Guentert: Correct. Keeping them warm through the winter months. We’re also working with local hotel, motel owners in all four counties. So that way we can purchase blocks of hotel rooms. That way if we have a family they can at least be in a hotel room for a week or two or four weeks at a time during the cold months, or while they’re looking for a permanent place to live.
All of these services that we’re trying to work through this EO funding is all about self sufficiency, wrap-around services. We wanna be able to pay people’s rent to keep them in their homes, whether that’s 12 months of rental assistance while they go ahead and find jobs, save up money to prepare for when that assistance ends. We’re also going to use it with case management to bring in other community resources, which is a wonderful part of being in a rural area. We have wonderful community partners and we all work well together to find a solution for each family that is very specific to them, whether that be working with the local medical facilities, mental health, court systems, the local community health programs, Department of Health and Human Services. Whatever that looks like, we’re gonna be working with all of our partners to keep those families housed, fed, warm as long as we can. Hopefully, step up out of the houseless situation, and keep them in more permanent housing.
Miller: Have you already been spending this money to help families?
Guentert: We actually haven’t, we were only signed last week, our complete grant.
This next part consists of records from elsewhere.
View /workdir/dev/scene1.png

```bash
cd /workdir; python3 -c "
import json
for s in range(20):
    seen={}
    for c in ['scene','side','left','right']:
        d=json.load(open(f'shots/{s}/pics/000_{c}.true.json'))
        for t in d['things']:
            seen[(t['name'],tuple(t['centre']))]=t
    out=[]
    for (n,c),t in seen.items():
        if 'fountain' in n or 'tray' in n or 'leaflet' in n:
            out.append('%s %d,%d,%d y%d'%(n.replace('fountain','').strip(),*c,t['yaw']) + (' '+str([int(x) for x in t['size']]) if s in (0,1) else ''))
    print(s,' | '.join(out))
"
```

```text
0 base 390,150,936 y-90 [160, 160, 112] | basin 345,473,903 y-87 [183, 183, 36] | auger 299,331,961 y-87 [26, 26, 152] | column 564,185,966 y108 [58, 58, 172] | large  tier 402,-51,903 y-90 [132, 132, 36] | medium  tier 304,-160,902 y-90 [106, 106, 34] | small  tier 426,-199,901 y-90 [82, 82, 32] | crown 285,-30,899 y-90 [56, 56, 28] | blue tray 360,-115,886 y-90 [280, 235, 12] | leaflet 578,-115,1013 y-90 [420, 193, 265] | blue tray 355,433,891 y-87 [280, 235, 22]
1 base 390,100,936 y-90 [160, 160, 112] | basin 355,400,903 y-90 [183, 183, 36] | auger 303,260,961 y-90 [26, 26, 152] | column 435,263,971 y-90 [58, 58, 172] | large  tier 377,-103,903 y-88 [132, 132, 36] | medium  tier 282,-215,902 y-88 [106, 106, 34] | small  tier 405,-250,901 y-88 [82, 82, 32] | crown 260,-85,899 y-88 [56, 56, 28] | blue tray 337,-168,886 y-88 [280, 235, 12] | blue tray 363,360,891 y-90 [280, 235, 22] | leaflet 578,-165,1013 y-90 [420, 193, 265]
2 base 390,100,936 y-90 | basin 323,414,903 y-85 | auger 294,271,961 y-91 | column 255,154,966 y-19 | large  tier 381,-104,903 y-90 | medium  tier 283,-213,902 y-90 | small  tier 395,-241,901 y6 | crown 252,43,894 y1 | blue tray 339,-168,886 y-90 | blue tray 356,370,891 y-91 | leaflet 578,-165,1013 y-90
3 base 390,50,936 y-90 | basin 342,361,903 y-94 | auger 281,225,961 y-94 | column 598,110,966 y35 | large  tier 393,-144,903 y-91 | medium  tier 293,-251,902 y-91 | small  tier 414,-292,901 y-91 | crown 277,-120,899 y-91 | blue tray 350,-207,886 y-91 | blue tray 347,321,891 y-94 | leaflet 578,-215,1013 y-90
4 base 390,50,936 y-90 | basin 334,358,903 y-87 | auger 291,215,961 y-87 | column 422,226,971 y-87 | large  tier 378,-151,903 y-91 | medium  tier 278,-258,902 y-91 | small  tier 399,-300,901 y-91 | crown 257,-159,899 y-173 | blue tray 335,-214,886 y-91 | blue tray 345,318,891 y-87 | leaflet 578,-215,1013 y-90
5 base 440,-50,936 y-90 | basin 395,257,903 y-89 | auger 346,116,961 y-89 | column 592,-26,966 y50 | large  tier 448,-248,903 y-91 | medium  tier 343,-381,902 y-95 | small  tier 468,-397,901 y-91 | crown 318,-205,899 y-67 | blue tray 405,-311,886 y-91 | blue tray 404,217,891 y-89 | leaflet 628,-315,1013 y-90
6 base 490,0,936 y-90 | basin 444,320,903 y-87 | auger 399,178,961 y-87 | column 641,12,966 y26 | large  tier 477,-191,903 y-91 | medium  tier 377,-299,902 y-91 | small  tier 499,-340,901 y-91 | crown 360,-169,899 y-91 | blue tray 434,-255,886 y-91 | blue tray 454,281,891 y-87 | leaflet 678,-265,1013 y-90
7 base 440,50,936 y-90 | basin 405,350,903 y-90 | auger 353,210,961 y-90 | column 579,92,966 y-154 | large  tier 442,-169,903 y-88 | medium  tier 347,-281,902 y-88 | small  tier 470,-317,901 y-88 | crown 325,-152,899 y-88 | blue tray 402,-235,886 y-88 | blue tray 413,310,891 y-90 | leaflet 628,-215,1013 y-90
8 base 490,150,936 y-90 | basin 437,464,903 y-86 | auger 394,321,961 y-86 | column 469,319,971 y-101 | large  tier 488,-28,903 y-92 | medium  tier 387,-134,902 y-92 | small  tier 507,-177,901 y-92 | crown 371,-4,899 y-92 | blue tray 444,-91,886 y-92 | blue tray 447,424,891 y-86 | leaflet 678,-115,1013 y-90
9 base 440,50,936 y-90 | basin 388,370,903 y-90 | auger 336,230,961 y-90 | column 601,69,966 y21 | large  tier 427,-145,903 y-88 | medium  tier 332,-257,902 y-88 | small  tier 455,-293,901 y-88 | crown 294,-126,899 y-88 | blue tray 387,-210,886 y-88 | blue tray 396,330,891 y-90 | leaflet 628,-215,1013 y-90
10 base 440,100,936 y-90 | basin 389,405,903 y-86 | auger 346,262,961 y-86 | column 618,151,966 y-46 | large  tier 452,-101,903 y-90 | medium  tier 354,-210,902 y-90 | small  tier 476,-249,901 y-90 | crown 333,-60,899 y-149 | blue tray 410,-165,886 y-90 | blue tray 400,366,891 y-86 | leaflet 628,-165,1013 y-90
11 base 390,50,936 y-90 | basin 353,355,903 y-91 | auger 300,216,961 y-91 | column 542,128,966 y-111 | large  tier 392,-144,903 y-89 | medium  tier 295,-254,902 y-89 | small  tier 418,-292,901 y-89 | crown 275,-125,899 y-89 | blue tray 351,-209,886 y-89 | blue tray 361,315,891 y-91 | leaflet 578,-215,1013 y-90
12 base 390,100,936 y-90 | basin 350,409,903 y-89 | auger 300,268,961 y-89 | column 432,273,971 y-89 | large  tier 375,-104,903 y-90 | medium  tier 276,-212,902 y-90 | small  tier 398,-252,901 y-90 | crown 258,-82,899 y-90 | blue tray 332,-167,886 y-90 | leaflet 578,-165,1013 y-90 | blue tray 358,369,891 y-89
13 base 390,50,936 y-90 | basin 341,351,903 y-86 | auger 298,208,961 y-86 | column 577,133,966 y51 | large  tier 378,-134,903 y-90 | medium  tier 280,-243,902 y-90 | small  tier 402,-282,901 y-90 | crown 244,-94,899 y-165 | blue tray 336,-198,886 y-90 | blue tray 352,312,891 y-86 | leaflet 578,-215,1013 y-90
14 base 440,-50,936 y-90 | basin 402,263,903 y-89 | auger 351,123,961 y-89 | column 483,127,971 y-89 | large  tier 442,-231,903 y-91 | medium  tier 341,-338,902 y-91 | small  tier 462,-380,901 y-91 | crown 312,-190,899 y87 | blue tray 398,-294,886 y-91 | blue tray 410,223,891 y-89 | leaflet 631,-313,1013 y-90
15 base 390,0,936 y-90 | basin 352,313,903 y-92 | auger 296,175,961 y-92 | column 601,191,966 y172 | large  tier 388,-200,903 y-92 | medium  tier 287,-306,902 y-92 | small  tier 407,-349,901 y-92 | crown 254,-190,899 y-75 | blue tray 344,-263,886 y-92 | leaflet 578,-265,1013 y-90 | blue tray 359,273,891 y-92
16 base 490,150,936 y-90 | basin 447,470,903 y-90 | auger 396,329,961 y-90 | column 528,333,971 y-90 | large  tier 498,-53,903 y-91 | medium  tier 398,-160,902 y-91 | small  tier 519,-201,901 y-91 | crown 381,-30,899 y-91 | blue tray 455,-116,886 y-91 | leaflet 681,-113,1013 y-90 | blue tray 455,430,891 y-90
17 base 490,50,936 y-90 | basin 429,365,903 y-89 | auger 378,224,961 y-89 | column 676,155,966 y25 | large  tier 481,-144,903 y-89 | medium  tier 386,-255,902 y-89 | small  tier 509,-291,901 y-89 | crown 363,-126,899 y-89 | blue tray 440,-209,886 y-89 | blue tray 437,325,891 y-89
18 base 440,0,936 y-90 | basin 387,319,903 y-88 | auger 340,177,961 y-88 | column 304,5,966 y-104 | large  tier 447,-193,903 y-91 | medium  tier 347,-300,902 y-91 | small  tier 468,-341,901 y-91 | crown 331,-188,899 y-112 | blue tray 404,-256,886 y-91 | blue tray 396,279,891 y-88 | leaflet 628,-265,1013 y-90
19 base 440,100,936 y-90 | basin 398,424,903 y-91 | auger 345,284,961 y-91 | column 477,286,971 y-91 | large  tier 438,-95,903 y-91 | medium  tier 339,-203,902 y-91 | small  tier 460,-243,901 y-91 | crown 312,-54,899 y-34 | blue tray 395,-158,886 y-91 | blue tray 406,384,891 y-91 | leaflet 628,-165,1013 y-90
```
The wonderful thing about this grant that the governor did, is it doesn’t end until June of 2025. So hopefully having the ability to work 18 to 24 months with a family or with these funds helps create that long-term stability that families need for houselessness.
Miller: This is one-term money though, right?
Guentert: My understanding, it’s one-term money.
Miller: What happens when it’s gone?
Guentert: Oh, goodness. I think we all have that on our minds and I don’t know if anyone has an answer to that. Our answer with this funding, what was important to all of us as a planning group, was to create self-sufficiency. How can we support people who want to find jobs, who want to be self-sufficient? What does that look like? And it really came down to the wraparound services. What can we do to provide a hand up for long-term sustainability?
Miller: Connie, thank you very much.
Guentert: Well, thank you for the time. I really appreciate focusing on rural Oregon.
Miller: Connie Guentert is the executive director of Community Connection of Northeast Oregon.